Photos provided by the filmmakers. 

The pair of filmmakers behind the documentary “The Throwaways,” which examines how black lives are treated as disposable by the criminal justice system, are garnering support and attention for their next project that examines how a black family has lived for years in a small Florida town that has been beset by tragedy, disaster, systemic oppression, epidemics, a lack of basic infrastructure and financial instability. 

The Throwaways Trailer from Bhawin Suchak on Vimeo.

“Outta the Muck” by Bhawin Suchak of Albany’s Youth FX and activist filmmaker Ira McKinley received financial backing from Sundance Institution Documentary Film program, Independent Television Service and the Southern Documentary Fund

The Sundance connection has also come with access to prominent members of the film world including award-winning directors and producers. 

McKinley, a former felon who was homeless for a number of years before getting involved in filmmaking and activism, got a chance to meet with a number of filmmakers—even sharing his story and Youth FX’s mission with Ryan Coogler of “Fruitvale Station” and “Black Panther” fame. 

Ira McKinley meets with Ryan Cooler at Sundance.

Thanks to the funding sources they’ve secured and support they are getting from the film community, the pair have been able to refine their vision and devise a way to deliver the kind of film they’ve always wanted to make. 

“Instead of racing to the finish line, now we have the ability to make the film we want to make. What scenes do we want to put in, what shots do we want to have—instead of that DIY mentality we had on ‘The Throwaways’ where you get what you can,” Suchak says. Suchak expects the film will air on PBS in 2021, possibly on “Independent Lens.” 

The film was always going to focus on the Florida town of Pahokee (population 7,000), where McKinley’s family hails, and the many struggles it has faced over the years. But how to tell that story and why has shifted as the pair discover more of McKinley’s family legacy and delve deeper into the Pahokee community. 

In his 1960 documentary “Harvest of Shame,” Edward R. Murrow delved into the plight of migrant farm workers as they traveled from Florida to New Jersey. Murrow intended the documentary to shock Americans with the poor conditions, starvation wages and racism the families faced. 

Over the years Florida’s black population was forced off their land by Jim Crow laws and into Pahokee. The area was ravaged in 1928 by the Okeechobee hurricane; thousands were killed, the town destroyed. McKinley’s family moved there shortly after the hurricane and were the first to resettle it. 

The economy has been depressed for years. It lacks basic infrastructure, reliable internet is hard to come by and the crack and AIDS epidemic hit the town, and South Florida, very hard. And yet it has become a fertile recruiting ground for NFL players. 

“These people are doing what they can with what they have,” says McKinley, who moved to Pahokee from Albany in 2018. 

Local children make extra money by chasing rabbits through the fields. Rabbits fetch $5 to $7 a piece. “There is a beautiful desperation here,” says McKinley. “They fish every day, they cookout every day, but they’ve got nothing.” McKinley points out the area isn’t very far away from the opulence of President Donald Trump’s Mar-a-Lago. 

Bhawin Suchak.

“Ira moving down there gave us a presence there and, for Ira, part of the storyas we did in “The Throwaways”is a personal lens on a larger story about discovering the roots of where his family came from and discovering the history and hard legacy of that town,” says Suchak. 

McKinley’s mother and father met in Pahokee and lived there for a number of years until their work as migrant farmers led them to settle outside of Ithaca. McKinley’s father would bring him back to Pahokee periodically to visit family until 1970 when he was shot and killed by a police officer. McKinley lost connection to the town and his family there for decades. 

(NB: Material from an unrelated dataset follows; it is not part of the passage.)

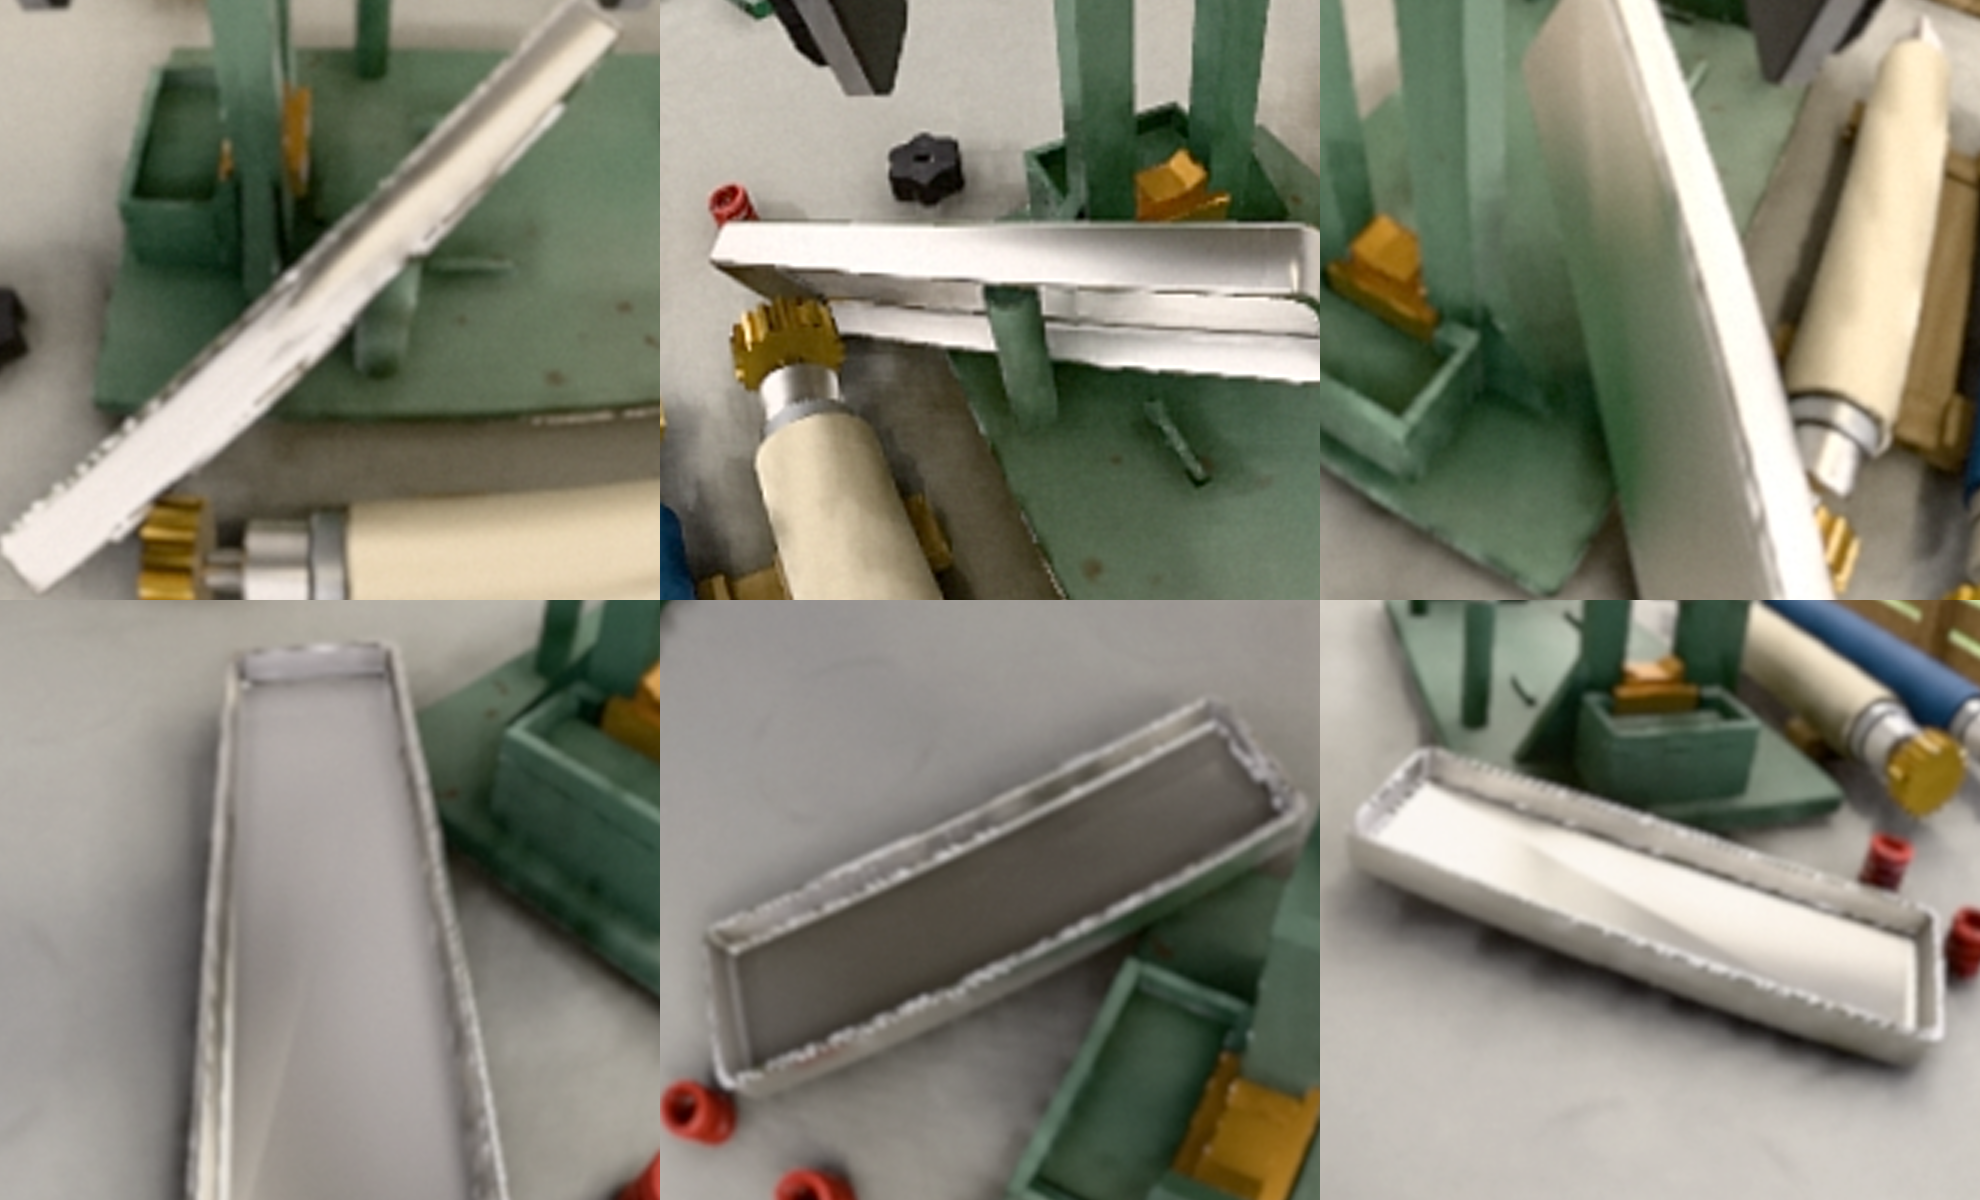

While connecting with family members on Facebook, McKinley discovered a number of his relatives were in the NFL. It seemed like the film would focus on the importance football plays in raising the community’s self-esteem. 

“In our first meetings this was very much a football-focused film,” says Suchak. “But I was always kinda like, ‘That’s great, football is great. I’ve always been a fan of sports documentaries, especially ones that take a deeper look at underlying social issues. But it’s been done before.’” 

Suchak says that having McKinley in Pahokee has allowed them to connect to his dozens of family members and also put the larger story into perspective. 

“Things really have come into focus for us this year. It’s a family story about Ira reconnecting with his roots and then the larger themes that are happening nowblack families who migrated north rare realizing, ‘This really ain’t it!’ They want to go back. I mean you have to realize a lot of people left the south because they were getting killed, they were being lynched.” 

Ira McKinley

The pair plan to film more this fall as Pahokee has a memorial for the victims of the Okeechobee hurricane. They have a lead on a woman who survived the storm and she’s agreed to an interview. 

Suchak and McKinley have brought in members of Youth FX to help with the shoot. They hope the success of the documentary will, in turn, raise the profile of the program. “We want the kids to get on-the-job experience and we know the model needs to go in other communities. Kids need to see that you can do this, too,” says McKinley.